The Hyphenateds

by Phil Snider, Editor

Diana Butler Bass coined the term “re-traditioning” several years ago to describe the ferment afoot in churches; Phyllis Tickle applies the term to the diverse forms of religious life seen in new Christian communities sprouting up on the American landscape.  Tickle calls attention in her work to the five-hundred-year cycle in Western history wherein civilization undergoes major upheaval.  The most recent such upheaval occurred in the 16th century; its religious face was the Protestant Reformation which, while it gave us a fresh new expression of Christianity,  can also be characterized as “a set of sensibilities and values shared by a very multifaceted form of Christian belief and praxis.”   How else can explain the varieties of Protestant faith be explained?

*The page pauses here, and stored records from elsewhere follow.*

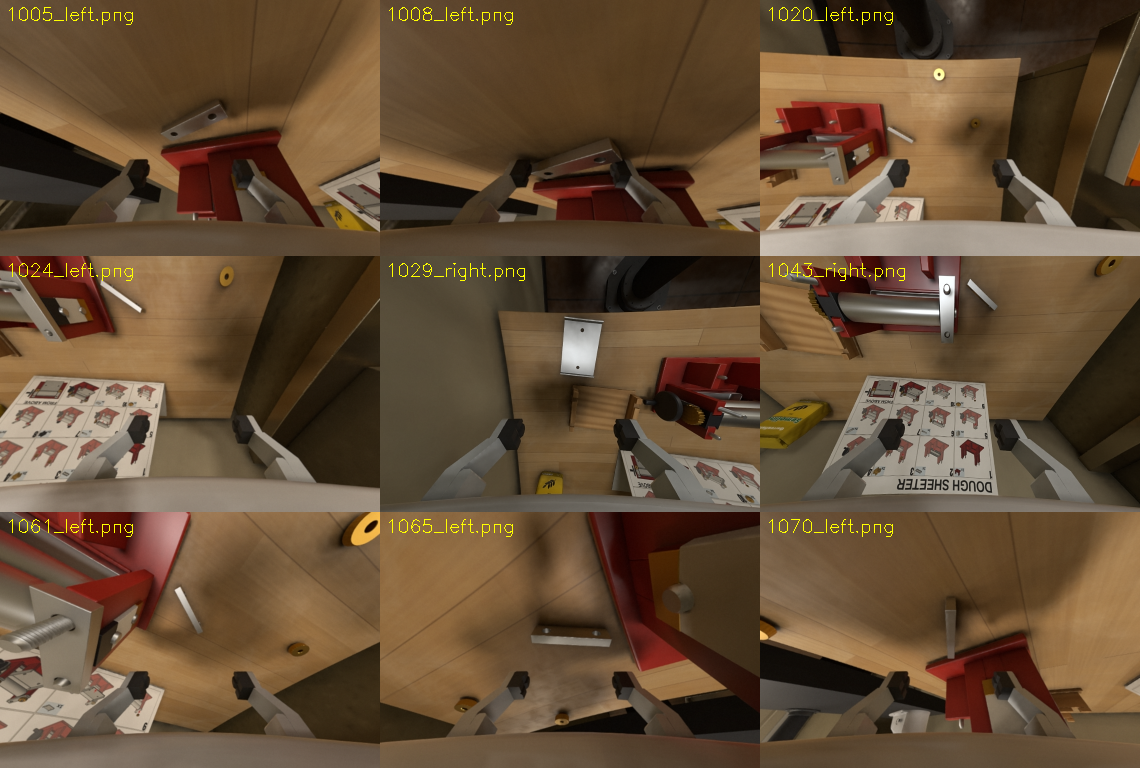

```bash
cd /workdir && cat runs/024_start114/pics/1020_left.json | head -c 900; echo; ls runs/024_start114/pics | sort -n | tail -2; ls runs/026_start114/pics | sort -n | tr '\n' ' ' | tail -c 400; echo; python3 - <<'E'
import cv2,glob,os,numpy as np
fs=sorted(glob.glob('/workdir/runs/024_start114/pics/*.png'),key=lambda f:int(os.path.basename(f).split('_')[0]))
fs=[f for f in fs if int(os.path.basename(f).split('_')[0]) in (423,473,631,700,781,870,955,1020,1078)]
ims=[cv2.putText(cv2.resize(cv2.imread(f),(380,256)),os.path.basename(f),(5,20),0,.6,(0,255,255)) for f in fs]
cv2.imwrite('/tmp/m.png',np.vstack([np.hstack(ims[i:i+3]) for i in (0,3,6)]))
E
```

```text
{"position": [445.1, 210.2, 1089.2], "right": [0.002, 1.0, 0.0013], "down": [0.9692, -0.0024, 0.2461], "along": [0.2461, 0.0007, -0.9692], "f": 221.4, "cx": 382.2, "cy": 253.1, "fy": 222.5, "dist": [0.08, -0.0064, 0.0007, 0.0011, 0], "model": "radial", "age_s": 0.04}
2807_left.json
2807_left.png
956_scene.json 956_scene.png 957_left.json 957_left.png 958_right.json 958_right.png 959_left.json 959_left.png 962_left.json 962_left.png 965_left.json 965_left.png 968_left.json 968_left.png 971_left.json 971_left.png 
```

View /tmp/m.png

Tickle contends that we are now experiencing a comparable upheaval and sees in the new emerging forms of church a certain parallel to the Reformation.  She suggests, however, that differences exist, none of which “is more absorbing to watch or more portentous than is the presence within Emergence Christianity of the Hyphenateds”.  They are the Christians who are solidly in the emergent camp in terms of values, assets, ways of being, theological questioning – – but at the same time they are also “reverent and proud inheritors of the traditions, praxis, and structure of their own inherited denominations and communions.”  They seek to re-tradition, to keep the best of their particular tradition, merging it seamlessly with the best of the emerging church movement, hence their names as Presby-mergents, Catho-mergents, Metho-mergents – – Hyphenateds!

Phil Snider, an ordained minister in the Disciples of Christ, has edited this helpful collection that includes leading voices from among leaders in the emerging church scene on a broad range of topics.  Doug Pagitt,  in his Afterword titled “All in the Family”,  writes movingly of his own blended family that includes biological and adoptive children.  Names are important, he says, and this is true for those who are making a new life together as a faith community.  So what, he asks, is this hyphenated thing about?  In part it is “all of us trying to figure out the best way to move forward in our world from the particular pasts from which we are emerging” as a blended family.  And that, he concludes, “is a beautiful thing whether we use the punctuation or not.”